Clause jokes
Santa was asked to describe Mrs. Claus in three words. His response was, "Ho ho ho."
What do Michael Jackson and Santa Claus have in common?
They both leave the little kids' room with empty sacks.
Q: Why does Santa Claus have such a big sack?
A: He only comes once a year.
Roses are red. He shows no remorse.
Santa Claus Has joined the terrorist force.
What is the difference between a cat and a complex sentence?
A cat has claws at the end of its paws. A complex sentence has a pause at the end of its clause.
What do Michael Jackson and Santa Claus have in common? They both let little kids sit on their lap.
Russian Santa Claus- You better watch out, You better not cry, cause if you do I will stab your fucking eye, Russian Santa Claus does not fuck around. He's making a list, He's checking it twice... You better leave out some Vodka with ice!
So Santa fell down the chimney, but it was a lit chimney...his name's no longer Santa. It's Crisp Cringle. Pls send help :)
What is worse to have - a dead baby or a dead Santa Claus?
Santa. You need extra freezers for reindeer.
Why don't Asian kids believe in Santa Claus?
Because they're the ones who made the toys.

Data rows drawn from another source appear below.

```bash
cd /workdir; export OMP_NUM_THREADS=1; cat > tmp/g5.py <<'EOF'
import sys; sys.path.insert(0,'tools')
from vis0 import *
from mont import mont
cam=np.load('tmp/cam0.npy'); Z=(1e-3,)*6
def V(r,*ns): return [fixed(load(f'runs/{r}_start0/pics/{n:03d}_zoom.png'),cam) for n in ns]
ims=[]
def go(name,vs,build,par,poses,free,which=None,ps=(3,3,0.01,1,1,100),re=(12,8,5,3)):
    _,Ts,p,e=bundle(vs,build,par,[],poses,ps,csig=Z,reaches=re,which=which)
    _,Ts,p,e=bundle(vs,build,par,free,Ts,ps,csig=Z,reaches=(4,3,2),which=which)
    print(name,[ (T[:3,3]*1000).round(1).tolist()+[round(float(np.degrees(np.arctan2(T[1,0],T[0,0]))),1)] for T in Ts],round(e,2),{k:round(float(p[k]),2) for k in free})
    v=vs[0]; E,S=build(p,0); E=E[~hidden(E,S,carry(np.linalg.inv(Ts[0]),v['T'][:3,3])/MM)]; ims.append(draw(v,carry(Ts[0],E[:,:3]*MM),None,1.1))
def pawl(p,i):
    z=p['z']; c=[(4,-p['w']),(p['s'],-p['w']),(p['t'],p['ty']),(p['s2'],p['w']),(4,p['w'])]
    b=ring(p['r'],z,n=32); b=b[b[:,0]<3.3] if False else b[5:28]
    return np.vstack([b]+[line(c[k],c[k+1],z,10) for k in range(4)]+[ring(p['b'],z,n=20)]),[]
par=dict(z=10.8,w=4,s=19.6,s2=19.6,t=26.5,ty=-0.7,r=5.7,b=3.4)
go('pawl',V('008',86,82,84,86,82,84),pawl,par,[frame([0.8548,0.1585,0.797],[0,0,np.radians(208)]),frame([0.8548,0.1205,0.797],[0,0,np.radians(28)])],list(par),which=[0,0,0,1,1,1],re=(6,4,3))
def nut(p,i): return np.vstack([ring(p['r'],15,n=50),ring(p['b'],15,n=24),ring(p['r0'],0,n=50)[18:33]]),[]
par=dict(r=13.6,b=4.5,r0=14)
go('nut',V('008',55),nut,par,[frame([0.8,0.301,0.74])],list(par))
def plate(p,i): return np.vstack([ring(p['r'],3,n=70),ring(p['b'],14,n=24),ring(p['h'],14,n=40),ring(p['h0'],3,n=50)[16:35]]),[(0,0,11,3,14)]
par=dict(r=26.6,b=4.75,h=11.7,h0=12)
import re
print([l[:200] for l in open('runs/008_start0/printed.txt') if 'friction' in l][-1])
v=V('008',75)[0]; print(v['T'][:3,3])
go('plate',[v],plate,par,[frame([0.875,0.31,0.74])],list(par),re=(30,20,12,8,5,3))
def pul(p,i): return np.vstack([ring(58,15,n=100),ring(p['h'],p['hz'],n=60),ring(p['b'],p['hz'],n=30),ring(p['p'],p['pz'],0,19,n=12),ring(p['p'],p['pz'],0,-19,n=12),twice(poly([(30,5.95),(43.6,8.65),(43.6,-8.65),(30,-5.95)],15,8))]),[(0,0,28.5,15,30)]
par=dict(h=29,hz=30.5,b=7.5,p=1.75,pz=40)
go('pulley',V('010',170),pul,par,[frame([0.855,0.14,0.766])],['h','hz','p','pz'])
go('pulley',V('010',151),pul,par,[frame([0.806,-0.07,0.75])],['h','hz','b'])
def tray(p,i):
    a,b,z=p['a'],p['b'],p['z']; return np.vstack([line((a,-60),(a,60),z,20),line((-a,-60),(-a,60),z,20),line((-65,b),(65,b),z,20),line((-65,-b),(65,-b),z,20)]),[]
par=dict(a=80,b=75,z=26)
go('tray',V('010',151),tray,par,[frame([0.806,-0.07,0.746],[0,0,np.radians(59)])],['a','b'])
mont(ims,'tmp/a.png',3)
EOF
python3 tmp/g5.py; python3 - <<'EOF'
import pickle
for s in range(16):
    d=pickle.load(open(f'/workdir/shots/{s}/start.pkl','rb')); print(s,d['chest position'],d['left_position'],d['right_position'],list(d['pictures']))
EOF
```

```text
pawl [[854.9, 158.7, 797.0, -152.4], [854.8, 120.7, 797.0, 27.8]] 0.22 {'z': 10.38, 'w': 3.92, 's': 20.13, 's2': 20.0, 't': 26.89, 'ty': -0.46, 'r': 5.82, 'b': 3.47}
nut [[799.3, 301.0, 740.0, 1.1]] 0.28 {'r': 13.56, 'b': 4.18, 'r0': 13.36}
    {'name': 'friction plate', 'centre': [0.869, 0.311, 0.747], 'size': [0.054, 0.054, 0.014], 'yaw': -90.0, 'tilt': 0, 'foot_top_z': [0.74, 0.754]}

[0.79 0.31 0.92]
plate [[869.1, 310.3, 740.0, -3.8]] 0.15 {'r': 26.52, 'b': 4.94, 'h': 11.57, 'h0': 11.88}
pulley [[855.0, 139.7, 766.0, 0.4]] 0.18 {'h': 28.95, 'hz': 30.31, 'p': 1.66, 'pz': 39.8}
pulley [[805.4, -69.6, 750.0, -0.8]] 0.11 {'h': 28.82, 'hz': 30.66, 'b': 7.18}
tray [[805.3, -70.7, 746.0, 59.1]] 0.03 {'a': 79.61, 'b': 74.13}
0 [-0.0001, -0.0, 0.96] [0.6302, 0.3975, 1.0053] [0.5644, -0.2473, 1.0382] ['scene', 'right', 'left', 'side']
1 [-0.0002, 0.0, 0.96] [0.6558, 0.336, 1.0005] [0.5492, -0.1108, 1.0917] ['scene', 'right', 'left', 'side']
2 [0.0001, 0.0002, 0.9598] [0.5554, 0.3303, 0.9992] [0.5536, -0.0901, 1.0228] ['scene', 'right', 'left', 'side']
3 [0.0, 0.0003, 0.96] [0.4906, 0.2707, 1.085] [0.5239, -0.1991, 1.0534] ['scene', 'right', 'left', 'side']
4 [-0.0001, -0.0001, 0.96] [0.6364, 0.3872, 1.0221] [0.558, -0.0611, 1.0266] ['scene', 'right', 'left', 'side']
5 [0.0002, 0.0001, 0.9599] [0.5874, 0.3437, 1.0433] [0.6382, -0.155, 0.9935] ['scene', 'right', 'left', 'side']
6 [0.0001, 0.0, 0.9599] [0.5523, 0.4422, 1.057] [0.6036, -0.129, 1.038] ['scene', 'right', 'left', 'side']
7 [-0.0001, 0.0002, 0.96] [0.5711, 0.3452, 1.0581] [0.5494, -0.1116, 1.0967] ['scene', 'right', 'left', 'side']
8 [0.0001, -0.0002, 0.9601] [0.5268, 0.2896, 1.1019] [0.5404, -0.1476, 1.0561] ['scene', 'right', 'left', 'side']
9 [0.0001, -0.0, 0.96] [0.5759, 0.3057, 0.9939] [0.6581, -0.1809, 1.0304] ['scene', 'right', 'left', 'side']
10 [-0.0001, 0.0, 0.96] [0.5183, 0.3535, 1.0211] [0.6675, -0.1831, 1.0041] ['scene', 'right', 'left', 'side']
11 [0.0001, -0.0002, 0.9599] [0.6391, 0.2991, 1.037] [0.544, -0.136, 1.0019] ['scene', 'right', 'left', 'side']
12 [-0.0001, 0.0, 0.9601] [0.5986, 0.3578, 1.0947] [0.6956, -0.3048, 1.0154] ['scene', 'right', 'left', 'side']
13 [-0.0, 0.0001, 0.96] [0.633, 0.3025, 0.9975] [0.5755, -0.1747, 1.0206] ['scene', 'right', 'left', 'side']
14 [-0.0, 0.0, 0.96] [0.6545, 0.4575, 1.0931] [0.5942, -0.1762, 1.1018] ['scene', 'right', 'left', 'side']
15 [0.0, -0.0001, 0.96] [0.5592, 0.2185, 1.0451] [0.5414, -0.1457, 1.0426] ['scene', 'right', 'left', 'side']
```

How did Santa feel when he got stuck in the chimney?
Claus-trophobic.
What do Santa Claus and Bill Cosby have in common?
They both come while you’re asleep.
What nationality is Santa Claus?
North Polish.
What did Santa Claus bring Michael Jackson for Christmas? His elves! 😂😂😂
What’s the Difference Between a Cat and a Comma?
One has claws at the end of its paws, and the other is a pause at the end of a clause.
Your mama so ugly, when Santa Claus came to her house and saw her, he said, "HO HO HOLY SHIT THAT'S ONE UGLY BITCH!"
What do you call a winter time contact?
A Santa Claus.
Why does Santa not have any children?
He only cums once a year.
Why did Santa stop at three ho's?
Ms. Claus caught him.
There's a white guy, black guy, and Santa Claus. They get a hotel room.
White guy goes in room first and sees money on the table and he picks it up. A ghost appears and says, "Put down my money or I'll cut off your weiner." He gets scared and jumps out the window.
Black guy goes in the room, sees the money and picks it up. Ghost appears and says, "Put down my money or I'll cut off you're weiner." He gets scared and jumps out the window.
Santa Claus goes in the room sees the money and picks it up. Ghost appears, "Put down my money or I'll cut off you're weiner." Santa Claus looks at the ghost and says "I'm the ghost of Christmas past, you touch my dick I'll kick your ass!"